Away is Sheff’s most prescient album — a recording bravely confronting the incongruities and lack of resolution that is life. The album was made with an entirely different band from the group that constituted The Silver Gymnasium recordings, as Sheff opted to completely rebuild his creative vehicle. When the new album was announced back in May, Sheff accompanied it with a mini-manifesto, explaining that it was made during a time of great transition and confusion for him. Former members of his band had moved away, he lost relationships with music industry types, and he was shuffling between homes.

As a result, Away is unlike anything Okkervil River has ever made. Always a cerebral, brainy songwriter, Sheff surrendered control on the album, filling it with songs that feel stream-of-consciousness and boundless, and adhere to few of pop music’s tropes or ideologies.

Songs like “Frontman in Heaven” and “Days Spent Floating in the Half-Between,” are almost Dadaist creations, free from verse-chorus-verse restrictions. Sheff said he tried to make the album as unfiltered and exposed as possible, avoiding his usual tendencies and instincts whenever he could.

“It was almost like I was trying to drill a hole in my head, so I could just plug an XLR cable straight to my brain,” said Sheff. “I wanted to short-circuit my meticulous, careful shaping of things, in the hopes of finding something that was coming through completely unmediated.”

Songs meander through different tempos and tones on the album, which has a jazzy, ethereal feel and sense. The most obvious precursor would be Van Morrison’s masterpiece, Astral Weeks, but Sheff said he was more inspired by the Irish singer-songwriter’s less-memorable endeavors from the '80s.

“I thought a lot about Van from that era when I was making this album,” said Sheff, who added that he was also influenced by '60s psych-folk group, The Incredible String Band. “He (Morrison) was in his late 30s, which is the same age I am now, and he was on this kind of spiritual quest, and going to all these gurus, and looking up all this esoteric stuff. He wasn’t at his absolute peak, but he was making this glorious, new-age, soft-rock, kind of healing music.”
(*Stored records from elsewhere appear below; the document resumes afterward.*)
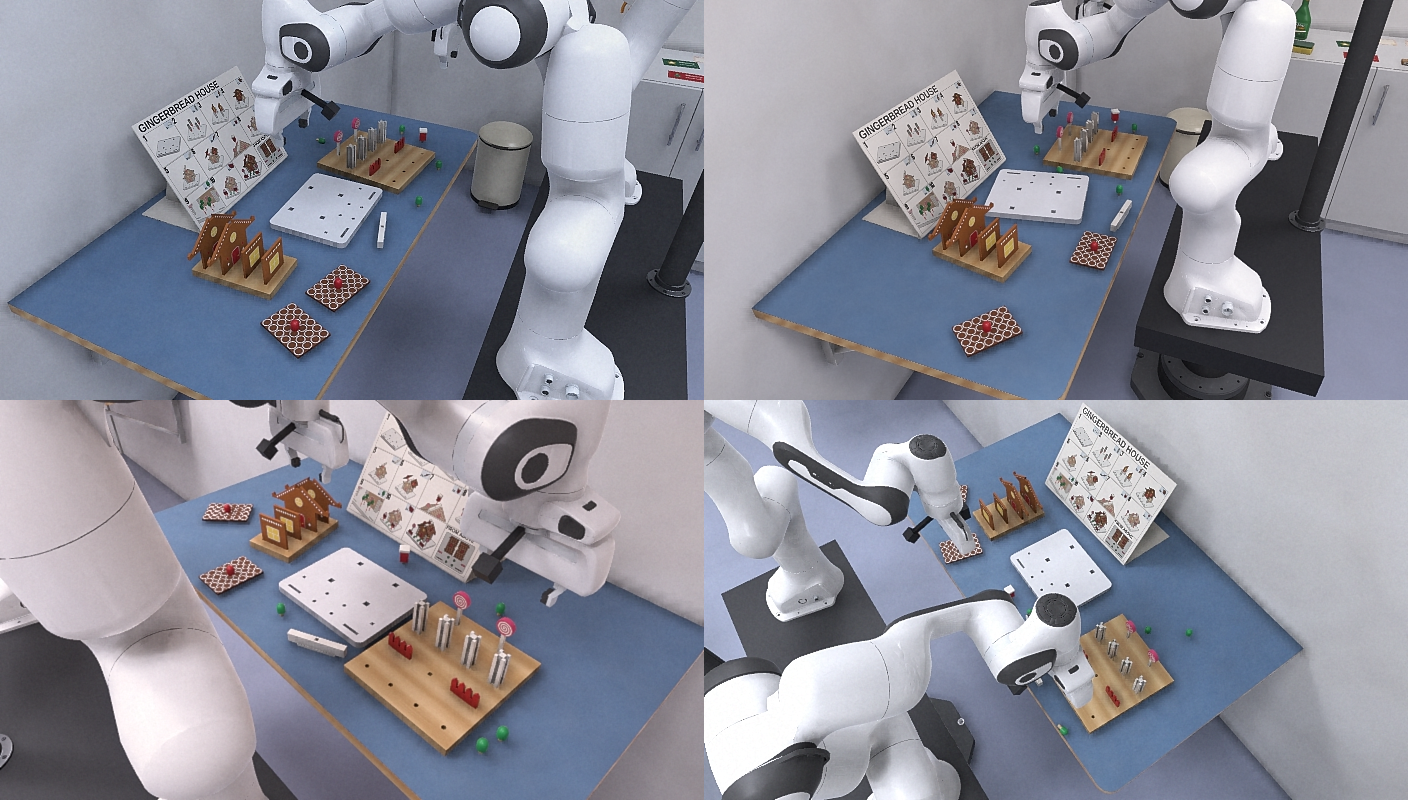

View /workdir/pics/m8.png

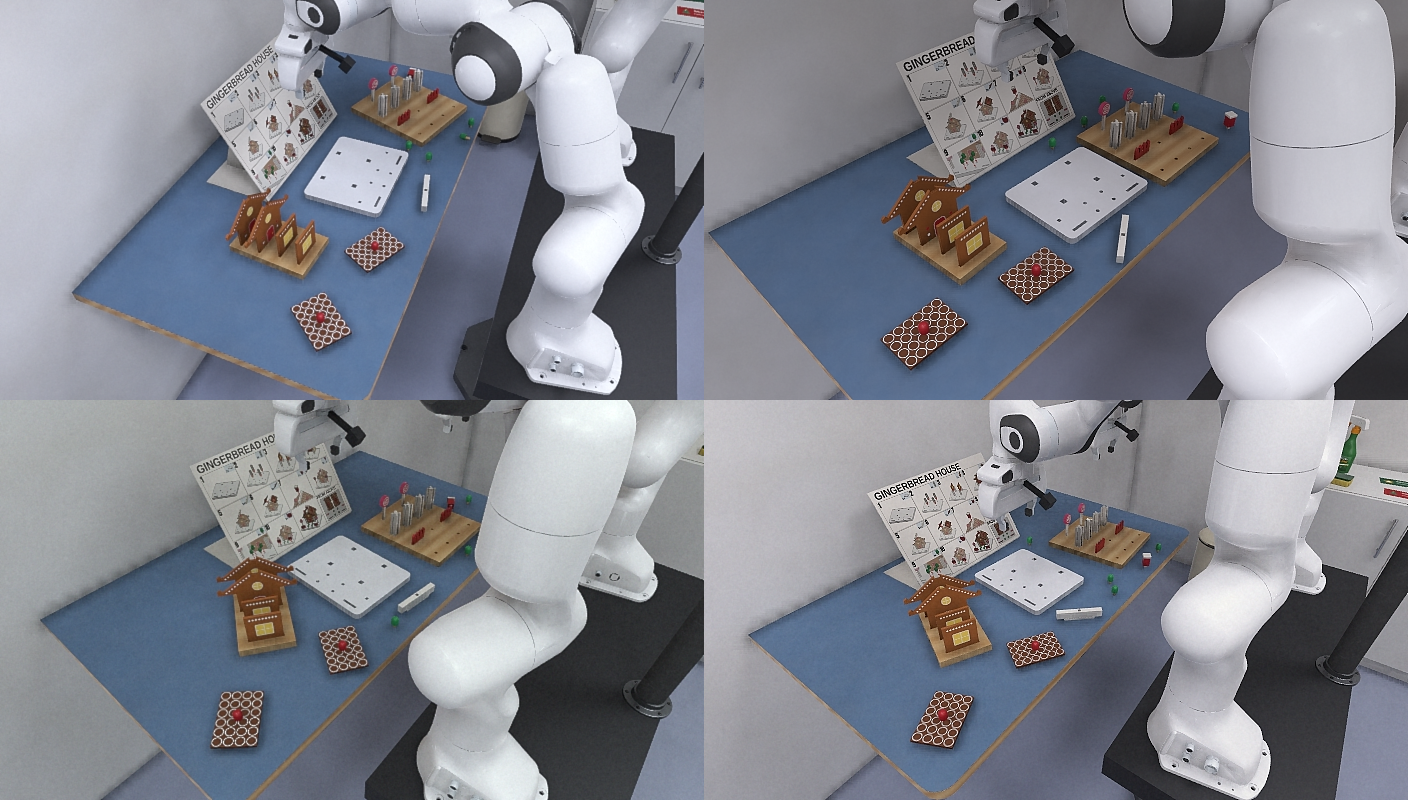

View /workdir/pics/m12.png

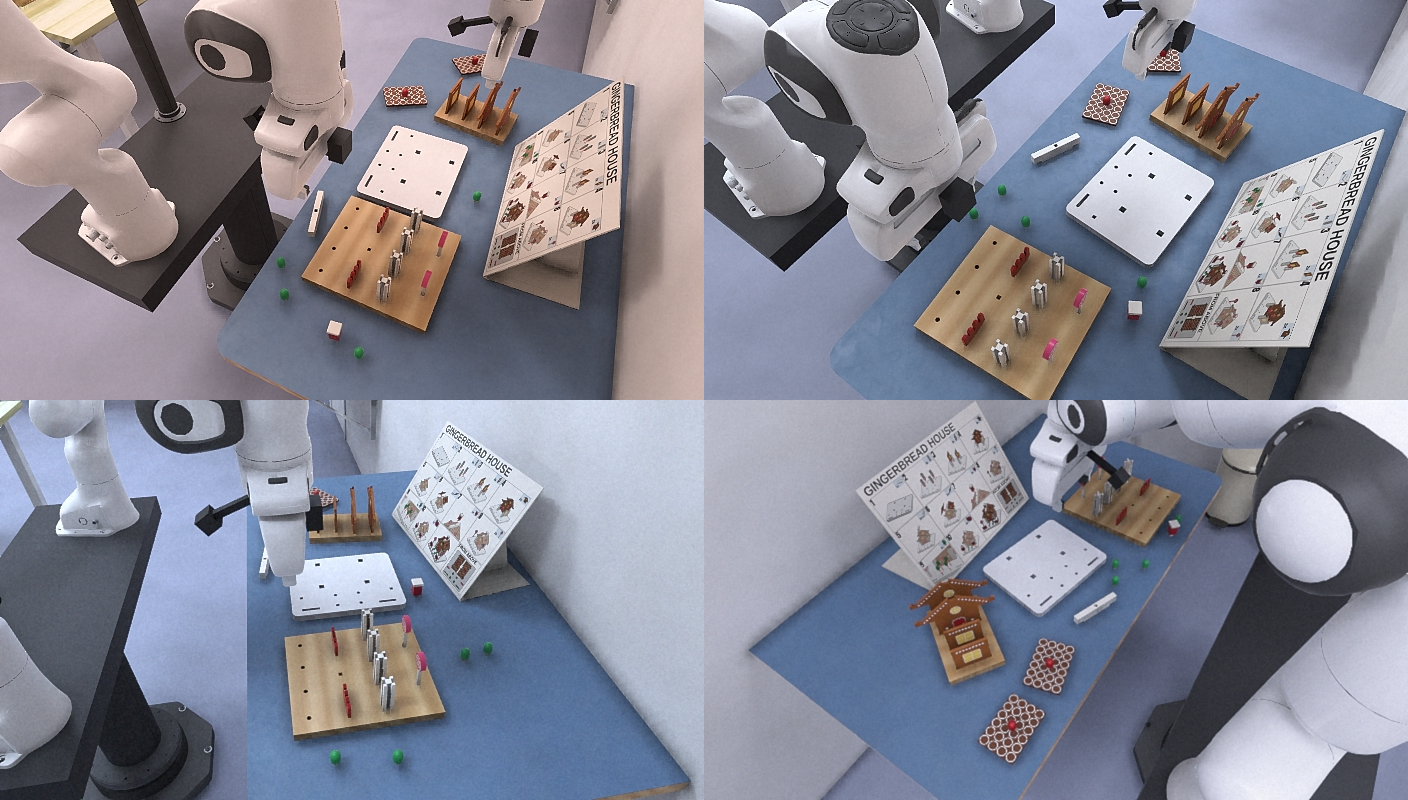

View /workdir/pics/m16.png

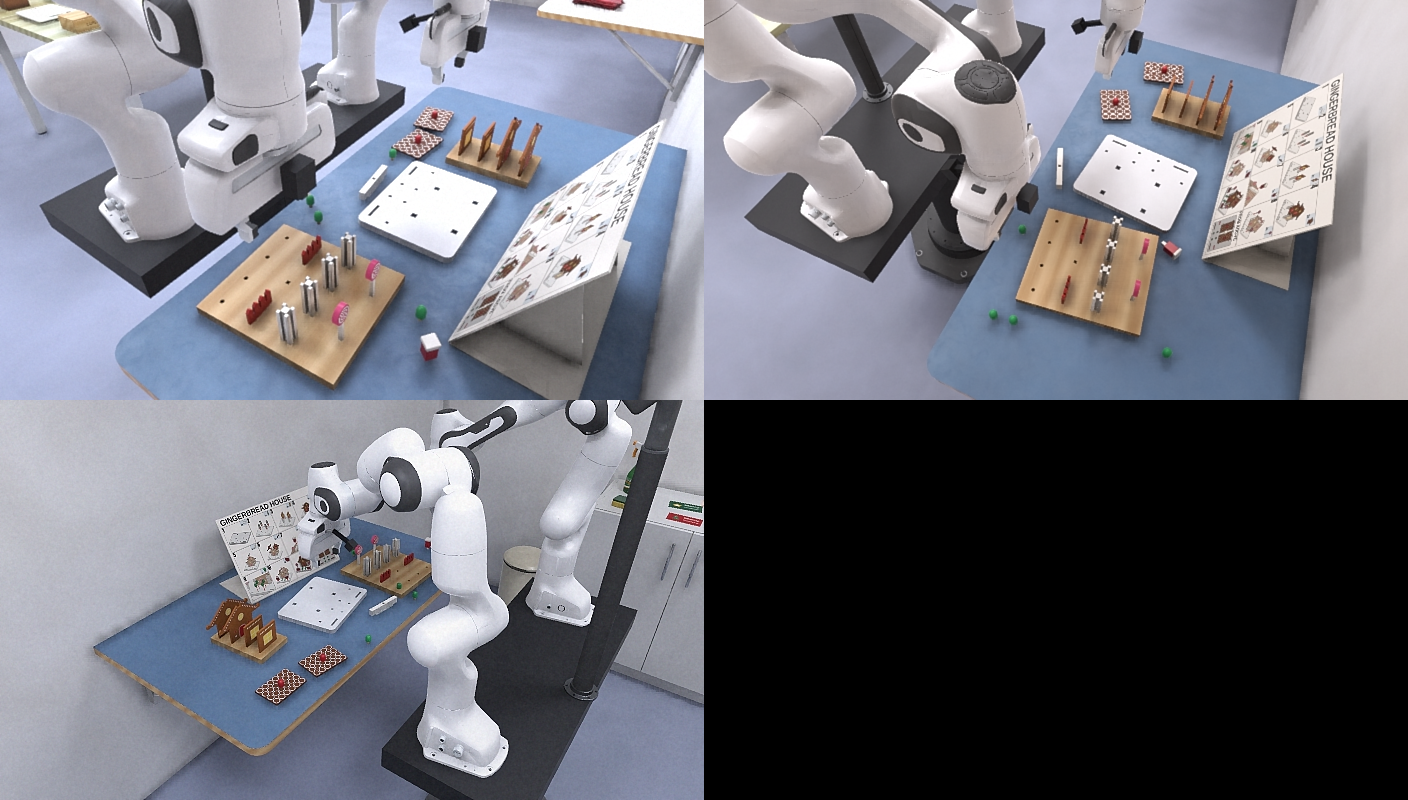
That kind of fearlessness is a touchstone of Away. The album has picturesque, lilting songs, like “Comes Indiana Through the Smoke,” a moving tribute to Sheff’s late grandfather, and “Call Yourself Renee,” a gossamer-thin folk tune that recalls the gorgeous tenor of '70s songwriters Tim Buckley and Nick Drake. Much like life, though, Away has peaks and valleys. “Okkervil River R.I.P.” is a tale of loss and despondency, and “The Industry,” is an angry, accusatory effort.

Sheff doesn’t shrink back from the ugliness and pettiness that can afflict humans. Those shortcomings, however, are just part of the wonderful struggles of existence. Finding a common cause with others, despite our myriad differences, is what makes life all the more satisfying. It’s a sentiment that’s hard to embrace when we’re surrounded by the ancillary white noise that fills the present.

“We need to accept that what we have is what we have, and we might lose sometimes, and things come and go, and things come to die,” said Sheff. “Not to sound too 'Age of Aquarius' or anything, but empathy and love are the things that are going to save the human race. Looking at how hurt, and in need, and beautiful and scared everyone is can be a scary proposition. But the present is all we have, and there is a lot of joy and bliss and comfort and beauty here. We just don’t let ourselves see that because we get too fixated on something else.”

Okkervil River, Landlady, Jon Gunton
The Independent
October 5, 2016
8pm, SOLD OUT (21+)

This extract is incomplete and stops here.